Parents are justifiably concerned about the proper moral training of their children. The approved bill has retained the provision on a common sex education program for public and private schools to be formulated by the Department of Education (DepEd), the Commission on Higher Education (CHED), the Technical Education and Skills Development Authority (TESDA), the DSWD, and the DOH. Curiously, however, the bill also says that ‘the DepEd, CHED, DSWD, TESDA, and DOH shall provide concerned parents with adequate and relevant scientific materials on the age-appropriate topics and manner of teaching reproductive health education to their children.” Is this an indication that the bill is open to making exception for parents who wish to teach their own children?

If this exception for parents is what the bill envisions, there is a constitutional model for it. The Constitution says: “At the option expressed in writing by the parents or guardians, religion shall be allowed to be taught to their children or wards in public elementary and high schools within the regular class hours by instructors designated or approved by the religious authorities of the religion to which the children or wards belong, without additional cost to the Government.” Needless to say, religious schools will also want to design their own program.

The RH bill has also retained the provision which says that “employers with more than 200 employees shall provide reproductive health services to all employees in their own respective health facilities.
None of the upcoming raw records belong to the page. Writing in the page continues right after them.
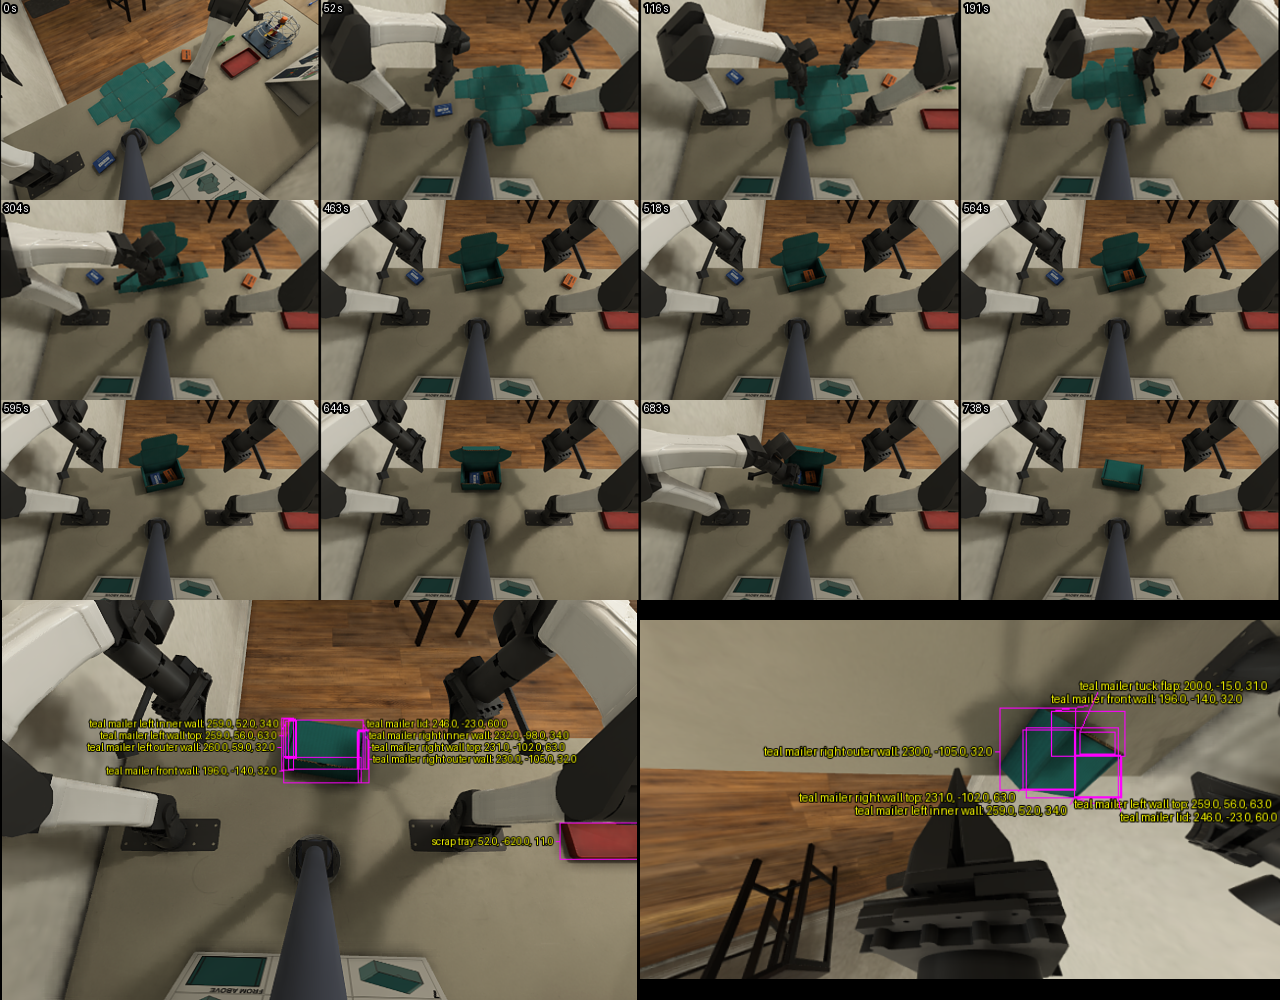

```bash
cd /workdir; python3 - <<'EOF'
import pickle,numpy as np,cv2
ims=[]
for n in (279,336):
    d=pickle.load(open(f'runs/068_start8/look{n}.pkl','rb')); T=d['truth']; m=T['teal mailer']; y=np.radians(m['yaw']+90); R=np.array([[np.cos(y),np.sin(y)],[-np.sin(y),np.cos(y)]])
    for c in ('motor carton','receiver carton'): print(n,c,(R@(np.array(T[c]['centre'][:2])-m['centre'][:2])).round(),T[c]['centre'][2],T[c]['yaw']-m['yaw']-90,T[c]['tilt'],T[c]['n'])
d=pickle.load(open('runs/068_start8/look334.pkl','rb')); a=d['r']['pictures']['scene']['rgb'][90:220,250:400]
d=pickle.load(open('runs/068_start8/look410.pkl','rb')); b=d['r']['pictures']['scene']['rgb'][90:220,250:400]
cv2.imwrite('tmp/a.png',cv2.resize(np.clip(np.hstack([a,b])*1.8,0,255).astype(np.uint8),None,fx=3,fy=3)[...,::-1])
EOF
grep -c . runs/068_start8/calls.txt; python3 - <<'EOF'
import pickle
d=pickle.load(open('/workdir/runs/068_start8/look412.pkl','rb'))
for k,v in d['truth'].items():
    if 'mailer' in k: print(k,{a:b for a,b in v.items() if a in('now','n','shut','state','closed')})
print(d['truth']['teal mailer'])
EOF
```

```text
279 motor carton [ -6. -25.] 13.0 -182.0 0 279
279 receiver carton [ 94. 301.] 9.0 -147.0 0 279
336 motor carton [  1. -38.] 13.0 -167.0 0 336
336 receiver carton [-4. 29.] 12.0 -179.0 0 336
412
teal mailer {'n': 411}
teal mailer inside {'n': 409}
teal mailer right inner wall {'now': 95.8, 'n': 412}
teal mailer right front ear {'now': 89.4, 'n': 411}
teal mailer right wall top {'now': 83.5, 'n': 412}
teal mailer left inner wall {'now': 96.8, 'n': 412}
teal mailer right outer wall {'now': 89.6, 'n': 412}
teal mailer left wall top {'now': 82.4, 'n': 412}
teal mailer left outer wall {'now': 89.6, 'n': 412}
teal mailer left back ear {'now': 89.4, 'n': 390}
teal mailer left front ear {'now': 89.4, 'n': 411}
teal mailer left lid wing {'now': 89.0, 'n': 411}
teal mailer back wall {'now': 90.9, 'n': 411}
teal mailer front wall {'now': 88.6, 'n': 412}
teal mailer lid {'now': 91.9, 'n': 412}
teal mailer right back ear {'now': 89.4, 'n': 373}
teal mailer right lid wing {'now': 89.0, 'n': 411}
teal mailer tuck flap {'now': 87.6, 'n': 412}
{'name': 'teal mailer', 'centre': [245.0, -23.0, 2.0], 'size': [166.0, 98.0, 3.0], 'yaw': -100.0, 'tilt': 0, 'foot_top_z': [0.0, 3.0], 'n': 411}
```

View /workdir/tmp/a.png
Those with less than 200 workers shall enter into partnerships with hospitals, health facilities, and/or health professionals in their areas for the delivery of reproductive health services.” Notably, however, it does not specify the kind of reproductive health services to be given. But the Department of Labor is given the responsibility of implementing this provision. We will have to await how the Department of Labor will implement this and whether allowance will be made for religious objection.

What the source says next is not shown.